The report finds that Civil Society Organisations (CSOs) were not consulted when the first confinement measures were introduced. As a result, warnings about the effects that the lockdown might have on domestic violence were not heard in time. When some of the measures were eased at a later stage, corporate interests seemed to have priority over social interests. The report criticises government’s policy for neglecting vulnerable groups such as children, women and migrants and for reinforcing traditional gender roles. The German Women’s Council links the lack of consideration of gender to the fact that the team which strongly influenced Germany’s COVID- 19 strategy was underrepresented in terms of women advisors.
The report furthermore criticises the fact that, unlike the business sector, the approximately 600,000 NGOs that are active in Germany cannot count on financial support from the government. This endangers not only their work, but also their very existence as many CSOs have lost part of their funding during the crisis. An initiative proposed by the regions of Berlin, Bremen and Rheinland-Pfalz to support CSOs was rejected in the Federal Council.
However, there are also some positive developments in terms of opportunities that accelerated the digitalisation of civil society, which has also enabled the public in general to engage politically. Many public hearings in the Parliament for example were moved online, something the authors of the report expect to continue even after the COVID-19 crisis is over. But it is important to note that not everyone has access to these digital formats, and thus there is a risk of further exclusion. More old-fashioned methods of communication were also used successfully. For example, in Hamburg an initiative to stop the construction of 7,000 new houses managed to collect 5,000 signatures by post.
As previously reported on the Monitor, far-right groups staged protests against government’s lockdown measures in March 2020. During May 2020 several protests were staged in various cities against lockdown measures.

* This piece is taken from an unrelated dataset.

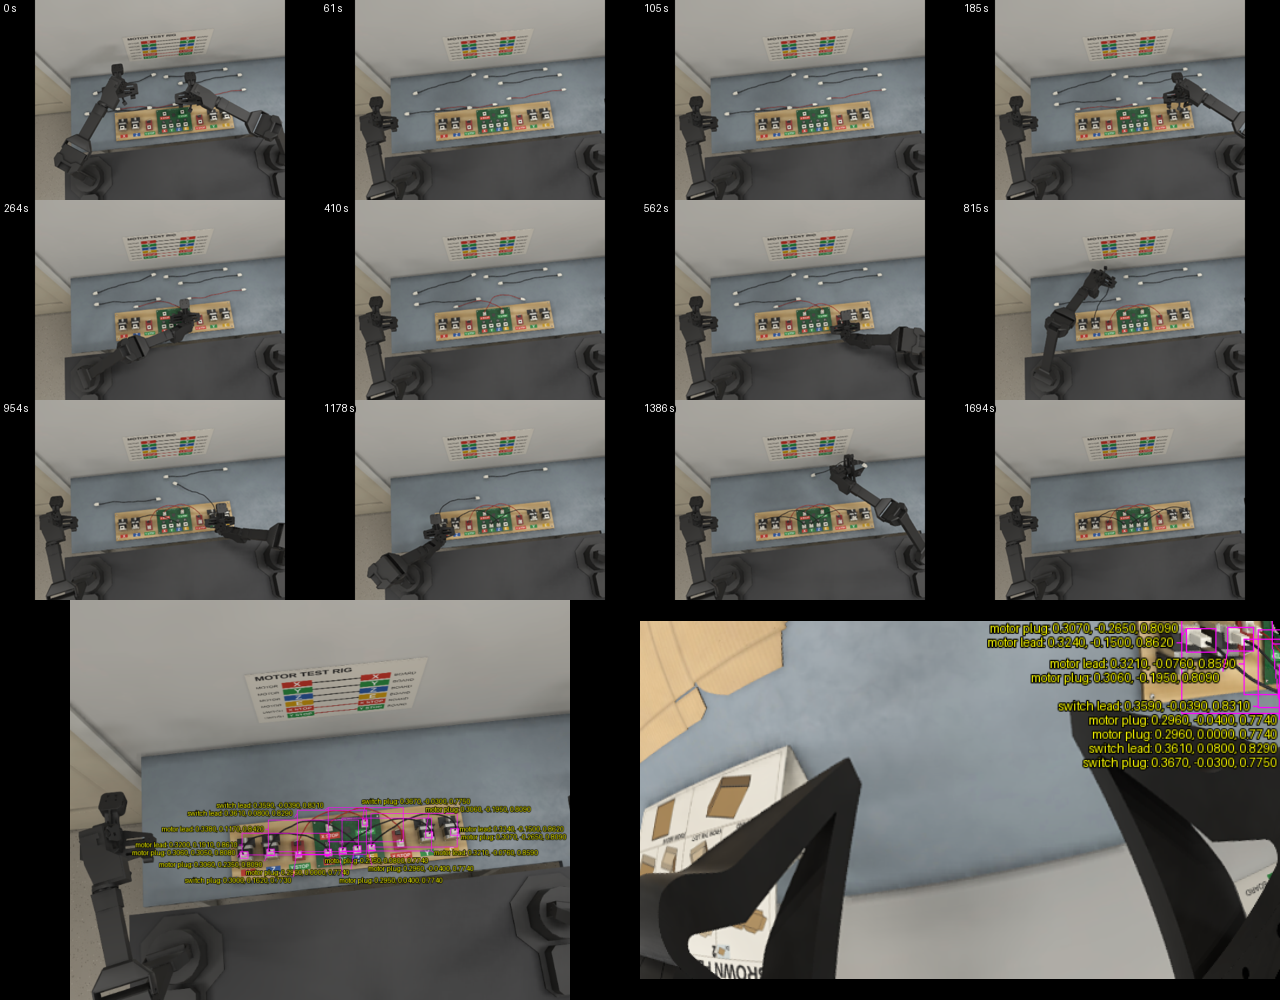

It is believed that the protests are led by far-right groups Resistance 2020 and COMPACT. In Stuttgart police issued fines for violation of lock down rules to the value of 20,000 Euros, while in Munich 1,000 officers were deployed to control protests.
Black Lives Matter protests
Following mass protests against racism in the US after the death of George Floyd, a Black man, by a Minneapolis police officer, Black Lives Matter (BLM) protests have spread across the globe, including in Germany where several protests took place. On 5th June 2020, about 4,500 people gathered in Hamburg. However, police intervened just 30 minutes after the protest began as they claimed that protesters failed to adhere to lockdown rules, such as wearing masks and maintaining social distancing. Thousands also gathered in Frankfurt. On 6th June 2020 about 15,000 people gathered for a BLM protest in Berlin. While the protest remained largely peaceful, police and protesters clashed and several protesters were arrested.

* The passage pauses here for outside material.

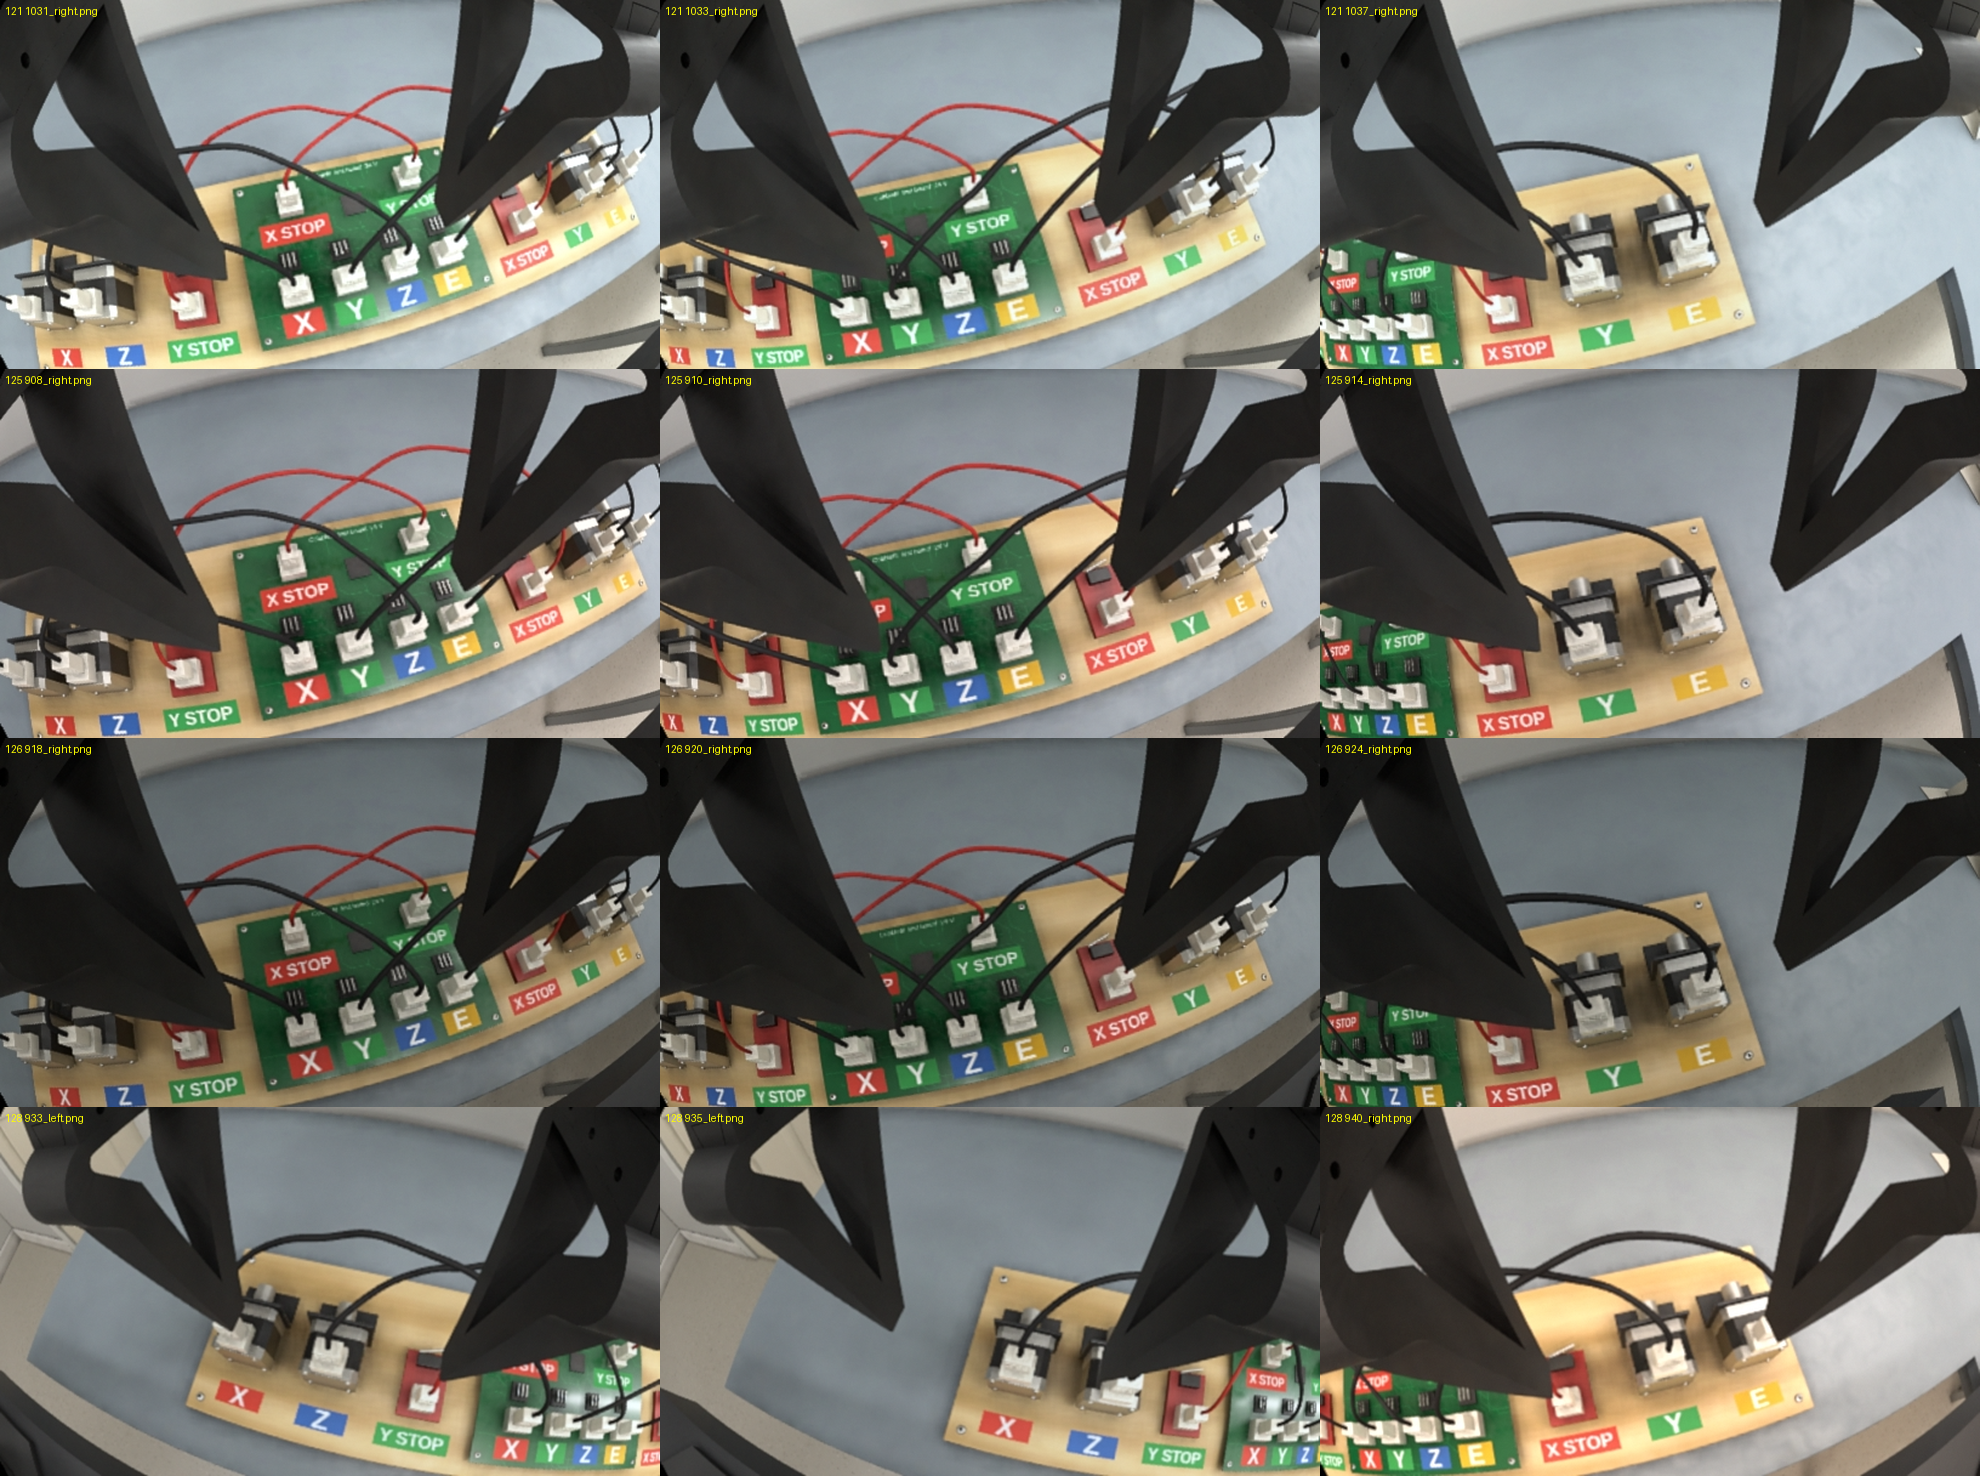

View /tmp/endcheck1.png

Black Lives Matter Berlin issued a statement which condemned the numerous arbitrary arrests of black protesters by police. The statement details that some arrests were due to racial profiling and states that 93 arrests were reported by the media. It said:
“Since many of us have been on site and have been collecting and evaluating witness reports and video material on the individual cases up to the present moment, there is no doubt in our minds that these excesses of police force, harassment and threats to young demonstrators are shaped by a racist climate.”
If the @PolizeiBerlin_E count is accurate, there were 15,000 protesters in Alexanderplatz today -- 10 times as many as originally expected. @byscunningham of @kcrwberlin was there reporting on #blacklivesmatterberlin pic.twitter.com/DIXeK6Xlfy— SorayaSarhaddiNelson (@sorayanelson) June 6, 2020
#Germany: Mass global surveillance by intelligence service #BND ruled unconstitutional & in contravention of #PressFreedom guaranteed by Basic Law. Ruling prompted by complaint by @RSF_inter sends an important signal for #PressFreedom in the digital age. https://t.co/7addRI8vHz pic.twitter.com/qX3pd5WbOs— Christophe Deloire (@cdeloire) May 19, 2020
On 19th May 2020 the German Federal Constitutional Court ruled that Germany’s foreign intelligence service Bundesnachrichtendienst (BND) law, which enables mass surveillance, is unconstitutional as it disregards both the freedom of the press (Article 5) and the freedom of telecommunications (Article 10) as it does not recognise that foreign surveillance must be conducted in conformity with the Basic Law. The judgment made it clear that foreign surveillance is only permissible in limited cases and that stricter criteria are needed for surveillance. In addition, such surveillance must be conducted by an independent body. More specifically, the ruling makes clear that journalists must be granted special protection, thus protecting freedom of the press. In a statement, Reporters Without Borders welcomed the ruling:
“The Federal Constitutional Court has once again underlined the importance of press freedom. We are delighted that Karlsruhe is putting a stop to the escalating surveillance practices of the Federal Intelligence Service abroad,”- Christian Mihr, Executive Director of RSF Germany.